Faut-il vraiment s’en étonner ? L’accélération soudaine de Bruno Retailleau, qui se porte candidat à la présidence des Républicains, survient au bon moment. Comme on sait, en politique, mieux vaut avoir le sens du timing. Et, en ce début février, le contexte lui est, de fait, particulièrement favorable sur le plan électoral comme sur le plan personnel. Tout récemment, la droite LR a gagné haut la main les élections législatives partielles de Villeneuve-Saint-Georges (contre LFI) et de Boulogne-Billancourt (contre Horizons d’Edouard Philippe). De quoi se dire que la droite classique est de retour et qu’un espace, qu’il faudra s’employer à élargir, existe entre la macronie déclinante et le Rassemblement national.
Sur le plan personnel, le ministre de l’Intérieur a une sacrée cote dans l’opinion et sa popularité ne fait que croître depuis sa nomination il y a à peine deux mois. D’après le dernier sondage OpinionWay réalisé fin janvier, il apparaît comme le mieux placé pour accéder à la tête du parti. Chez les électeurs de droite, il recueille l’approbation de 37 % des sondés, soit deux fois plus que Laurent Wauquiez crédité de 15 %. Enfin et surtout, son score est à peine moindre chez les sympathisants LR : 32 % contre 17 % pour Wauquiez.
Certes, les sympathisants ne sont pas des militants encartés qui voteront lors du congrès.
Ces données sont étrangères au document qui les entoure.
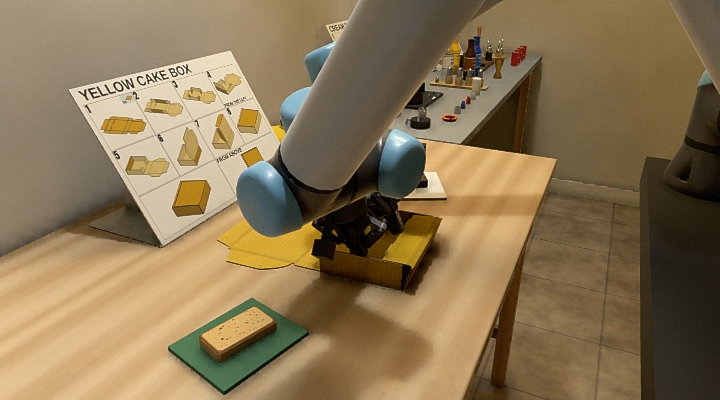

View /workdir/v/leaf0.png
Mais les militants sont eux aussi sensibles à l’opinion… L’opinion, c’est le pari de Retailleau qui entend rassembler les « gaullistes » d’une part et les « patriotes », autrement dit les électeurs du Rassemblement national d’autre part, contre « les déconstructeurs d’extrême-gauche ».
L’annonce du ministre de l’Intérieur n’est pas le fruit d’un coup de tête. L’ex-sénateur de Vendée est un travailleur de long terme qui creuse discrètement son sillon depuis longtemps. En parcourant les fédérations, en entretenant les réseaux fillonistes au travers de Force républicaine, le parti de François Fillon qu’il a récupéré, et en soignant les militants comme il l’a encore fait à la mi-janvier en participant à une soirée des Jeunes LR organisée sur une péniche à Paris.
Sa popularité croissante, l’ambition affichée la semaine dernière par Gérald Darmanin, macroniste ex-LR rallié à Edouard Philippe, de fonder une Droite populaire et d’incarner une « rupture de l’intérieur » à l’instar du Nicolas Sarkozy de 2007, ainsi que la certitude de voir Laurent Wauquiez se lancer très prochainement dans la course à l’Elysée, ont fait le reste.
Il n’était plus temps d’hésiter. Surtout quand on sait que le gouvernement Bayrou n’est pas à l’abri d’une censure ; surtout quand on sait qu’une nouvelle dissolution est possible à la fin de l’été prochain ; surtout enfin quand on n’est pas certain d’avoir les moyens de mener à bien la politique de fermeté sur la sécurité et sur l’immigration à laquelle on croit. Tenir les rênes du parti est donc non seulement la garantie de rester dans le jeu, mais le meilleur moyen d’en être le candidat naturel à la prochaine élection présidentielle.
En prenant ainsi l’initiative, avant la réunion du parti destinée à organiser sa refondation et fixer les modalités du choix d’un candidat à la prochaine présidentielle, Retailleau oblige Wauquiez à rompre avec ses hésitations et à fixer enfin une date pour le congrès. Il faut « donner sans tarder une incarnation à notre mouvement », écrit-il dans sa lettre aux militants. Il impose son tempo et place en somme Wauquiez en situation de challenger. « L’avenir appartient à ceux qui le prennent », écrit-il encore dans une allusion à peine voilée à la procrastination de son concurrent. Si le président du groupe LR de l’Assemblée nationale voulait se porter candidat, ce serait donc désormais contre lui…
Lequel des deux sera perçu comme le diviseur ? Pour Retailleau, la réponse ne semble guère faire de doute.